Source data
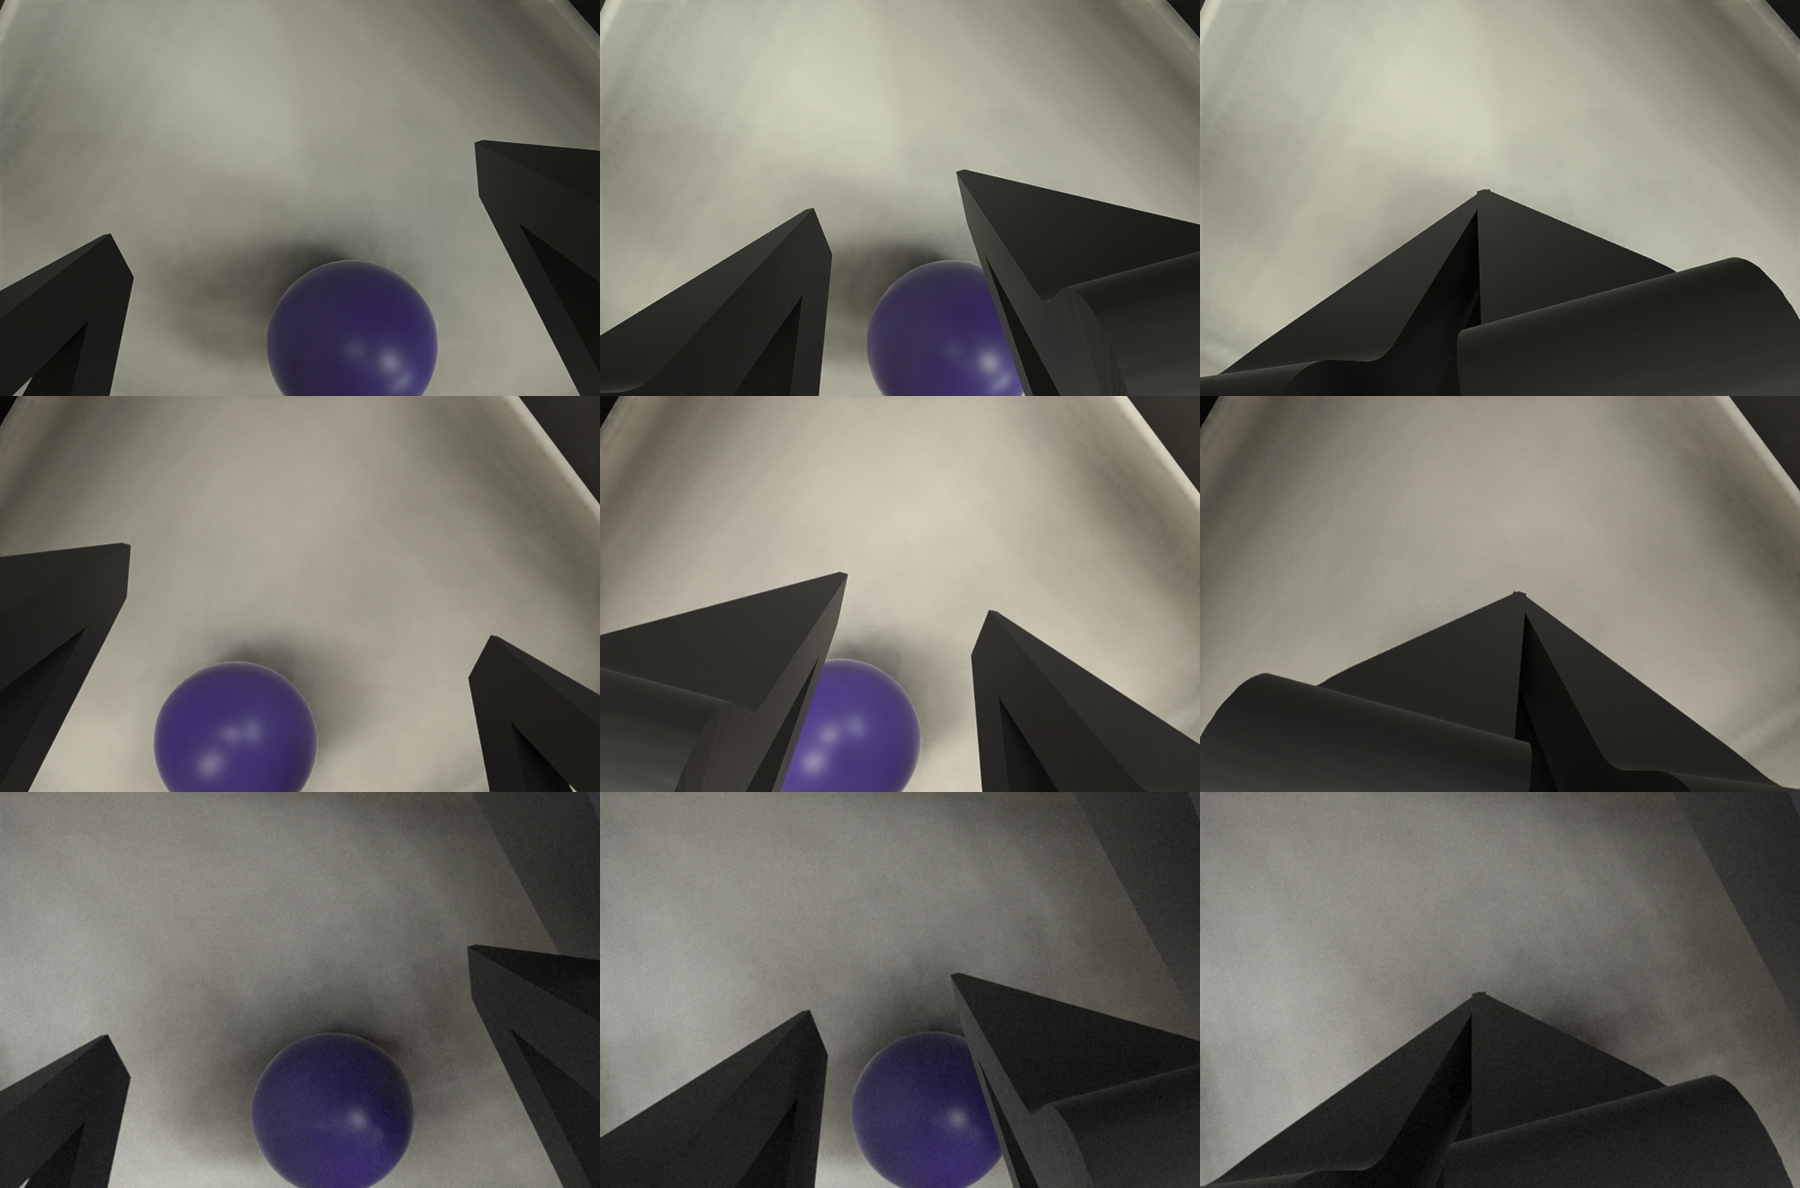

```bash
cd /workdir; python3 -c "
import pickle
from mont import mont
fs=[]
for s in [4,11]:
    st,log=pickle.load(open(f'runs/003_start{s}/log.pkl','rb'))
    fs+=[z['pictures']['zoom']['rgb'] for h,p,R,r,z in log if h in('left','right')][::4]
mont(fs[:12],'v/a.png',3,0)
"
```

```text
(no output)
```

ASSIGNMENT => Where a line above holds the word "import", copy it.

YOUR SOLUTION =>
import pickle
from mont import mont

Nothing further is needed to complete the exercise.